Magazine article American Banker

Wells' Privacy Fix:Cut Down on 'Affiliates'

Magazine article American Banker

Wells' Privacy Fix:Cut Down on 'Affiliates'

Article excerpt

As state and federal lawmakers wrestle with restricting how banking companies share information with their affiliates, one company has come up with a partial solution: eliminate affiliates.

In what it called a preventive measure, Wells Fargo & Co. on Monday applied to the Office of the Comptroller of the Currency to combine its 19 national bank charters into one. The San Francisco banking company has been battling with California lawmakers, who have been battling among themselves over a bill that would make the state's privacy protections stronger than federal laws.

Stanley Stroup, Wells Fargo's chief legal officer, said in an interview Tuesday that the charter consolidation has been in the planning "for several months, but it's been prompted by the uncertainty over the outcome on the debate over privacy legislation on the state and federal level."

Wells acknowledges that the move would help it save money, as it has for other super-regional banks in recent years. But it also says the main driver has been the chance that financial privacy legislation could force changes it does not want to make.

"If restrictions in future legislation are imposed based on affiliates, combining charters gives us fewer affiliates and makes it easier for us to serve customers without undue restriction," he said through a spokeswoman Wednesday.

For at least four years Wells and other banking companies have been fighting attempts in California to pass financial privacy laws that would be more restrictive than the federal rules. Several versions of the bill have failed to make it through the Legislature.

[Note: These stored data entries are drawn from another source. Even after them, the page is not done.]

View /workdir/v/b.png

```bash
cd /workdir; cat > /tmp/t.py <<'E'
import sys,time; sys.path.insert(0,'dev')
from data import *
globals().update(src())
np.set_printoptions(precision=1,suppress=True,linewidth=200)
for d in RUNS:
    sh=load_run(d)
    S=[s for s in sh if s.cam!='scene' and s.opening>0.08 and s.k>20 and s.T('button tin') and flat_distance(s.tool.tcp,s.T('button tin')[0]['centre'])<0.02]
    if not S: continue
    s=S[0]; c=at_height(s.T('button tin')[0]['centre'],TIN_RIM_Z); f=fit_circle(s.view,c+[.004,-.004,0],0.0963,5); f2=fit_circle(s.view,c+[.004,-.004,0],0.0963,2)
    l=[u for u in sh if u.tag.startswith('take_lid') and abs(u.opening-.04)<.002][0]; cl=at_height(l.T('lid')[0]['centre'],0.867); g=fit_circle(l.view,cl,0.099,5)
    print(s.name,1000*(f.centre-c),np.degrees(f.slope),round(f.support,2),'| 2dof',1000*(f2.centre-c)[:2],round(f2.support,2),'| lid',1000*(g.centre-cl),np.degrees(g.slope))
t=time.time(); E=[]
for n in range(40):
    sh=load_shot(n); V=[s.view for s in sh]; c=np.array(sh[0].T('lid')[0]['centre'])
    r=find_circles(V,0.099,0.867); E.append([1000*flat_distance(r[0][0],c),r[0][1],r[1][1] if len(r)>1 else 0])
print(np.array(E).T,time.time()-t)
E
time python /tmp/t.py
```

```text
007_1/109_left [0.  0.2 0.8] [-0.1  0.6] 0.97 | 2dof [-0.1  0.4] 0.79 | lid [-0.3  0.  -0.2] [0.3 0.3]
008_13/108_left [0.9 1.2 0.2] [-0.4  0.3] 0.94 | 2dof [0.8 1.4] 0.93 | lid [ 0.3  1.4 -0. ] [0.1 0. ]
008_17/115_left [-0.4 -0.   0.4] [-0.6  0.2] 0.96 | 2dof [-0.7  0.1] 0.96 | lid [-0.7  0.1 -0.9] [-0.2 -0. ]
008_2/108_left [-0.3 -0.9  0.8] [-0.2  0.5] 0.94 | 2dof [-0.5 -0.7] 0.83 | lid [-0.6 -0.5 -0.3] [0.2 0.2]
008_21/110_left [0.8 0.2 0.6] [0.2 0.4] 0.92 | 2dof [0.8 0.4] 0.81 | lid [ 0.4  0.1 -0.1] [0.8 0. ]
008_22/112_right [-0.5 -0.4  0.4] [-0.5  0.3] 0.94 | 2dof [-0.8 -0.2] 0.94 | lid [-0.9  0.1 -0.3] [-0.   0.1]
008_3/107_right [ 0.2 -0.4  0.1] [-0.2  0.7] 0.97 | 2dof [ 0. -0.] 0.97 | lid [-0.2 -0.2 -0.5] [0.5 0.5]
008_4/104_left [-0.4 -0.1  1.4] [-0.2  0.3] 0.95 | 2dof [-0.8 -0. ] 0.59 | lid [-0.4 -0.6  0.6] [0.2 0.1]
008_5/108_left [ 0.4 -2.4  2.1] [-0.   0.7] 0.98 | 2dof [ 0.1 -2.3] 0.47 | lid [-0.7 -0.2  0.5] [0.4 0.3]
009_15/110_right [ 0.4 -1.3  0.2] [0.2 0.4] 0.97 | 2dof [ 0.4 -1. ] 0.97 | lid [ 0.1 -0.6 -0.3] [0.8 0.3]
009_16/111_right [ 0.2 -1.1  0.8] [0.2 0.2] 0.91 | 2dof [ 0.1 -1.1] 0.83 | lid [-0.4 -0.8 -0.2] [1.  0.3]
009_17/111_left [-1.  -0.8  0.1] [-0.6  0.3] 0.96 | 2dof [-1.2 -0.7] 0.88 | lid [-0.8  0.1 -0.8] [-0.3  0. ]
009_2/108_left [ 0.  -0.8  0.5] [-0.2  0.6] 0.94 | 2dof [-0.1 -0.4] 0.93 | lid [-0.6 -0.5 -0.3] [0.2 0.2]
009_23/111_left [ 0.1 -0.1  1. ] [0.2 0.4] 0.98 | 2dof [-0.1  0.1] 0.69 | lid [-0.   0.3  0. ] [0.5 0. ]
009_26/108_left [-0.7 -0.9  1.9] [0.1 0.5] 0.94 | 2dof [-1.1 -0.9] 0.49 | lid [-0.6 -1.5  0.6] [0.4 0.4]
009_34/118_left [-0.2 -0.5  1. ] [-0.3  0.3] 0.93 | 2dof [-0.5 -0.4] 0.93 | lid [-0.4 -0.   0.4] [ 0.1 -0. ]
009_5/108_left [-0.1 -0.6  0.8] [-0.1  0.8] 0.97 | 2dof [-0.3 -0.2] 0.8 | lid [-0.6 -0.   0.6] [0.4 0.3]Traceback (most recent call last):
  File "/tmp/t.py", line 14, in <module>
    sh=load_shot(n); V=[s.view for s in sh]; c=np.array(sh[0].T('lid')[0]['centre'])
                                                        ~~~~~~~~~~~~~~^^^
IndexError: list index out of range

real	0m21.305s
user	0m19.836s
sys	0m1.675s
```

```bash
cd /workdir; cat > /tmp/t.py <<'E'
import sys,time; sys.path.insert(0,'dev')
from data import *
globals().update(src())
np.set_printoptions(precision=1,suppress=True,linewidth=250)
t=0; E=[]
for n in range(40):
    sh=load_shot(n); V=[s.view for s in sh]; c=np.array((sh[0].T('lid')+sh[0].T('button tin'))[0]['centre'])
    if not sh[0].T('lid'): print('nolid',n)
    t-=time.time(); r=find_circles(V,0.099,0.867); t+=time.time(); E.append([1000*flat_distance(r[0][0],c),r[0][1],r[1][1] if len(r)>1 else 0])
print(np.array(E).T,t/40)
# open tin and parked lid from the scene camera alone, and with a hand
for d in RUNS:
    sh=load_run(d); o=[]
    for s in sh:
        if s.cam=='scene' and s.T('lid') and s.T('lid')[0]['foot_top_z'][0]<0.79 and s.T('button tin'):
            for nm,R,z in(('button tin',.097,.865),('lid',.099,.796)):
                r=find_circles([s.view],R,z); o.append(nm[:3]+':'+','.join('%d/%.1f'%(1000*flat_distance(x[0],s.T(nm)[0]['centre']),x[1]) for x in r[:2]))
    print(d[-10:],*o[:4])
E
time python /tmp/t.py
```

On Tuesday, a federal judge in Oakland handed the banks another victory, ruling that the Fair Credit Reporting Act preempted parts of local ordinances that would have required an "opt-in," or explicit permission from customers for a bank to share information with affiliates. The judge upheld the parts of the ordinances that required banks to get permission to share information with outside parties.

Bank of America Corp., which has some roots in California but is headquartered in Charlotte, says a major concern was that the ordinances could have restricted how it shared information between affiliates outside of California. "We're gratified we'll be able to provide customer service by sharing information internally," a spokesman said.

The Wells spokeswoman echoed those comments.

There is no pending federal legislation about restricting affiliate sharing, though several politicians have supported the idea. Bankers have long feared that lawmakers would tack it onto pending legislation to renew an expiring section of the credit law that prevents states from passing laws on various issues, but the bill made it through the House Financial Services Committee last week with no such amendments.

Consumer groups have vowed to fight. Californians for Privacy Now, which is backing a ballot initiative, announced Wednesday that it had collected 500,000 signatures, but it plans to hold on to those signatures until Aug. 20, to give the Legislature one last shot at passing a bill. (The secretary of state's office must receive 373,816 valid signatures before an initiative is put on the ballot.)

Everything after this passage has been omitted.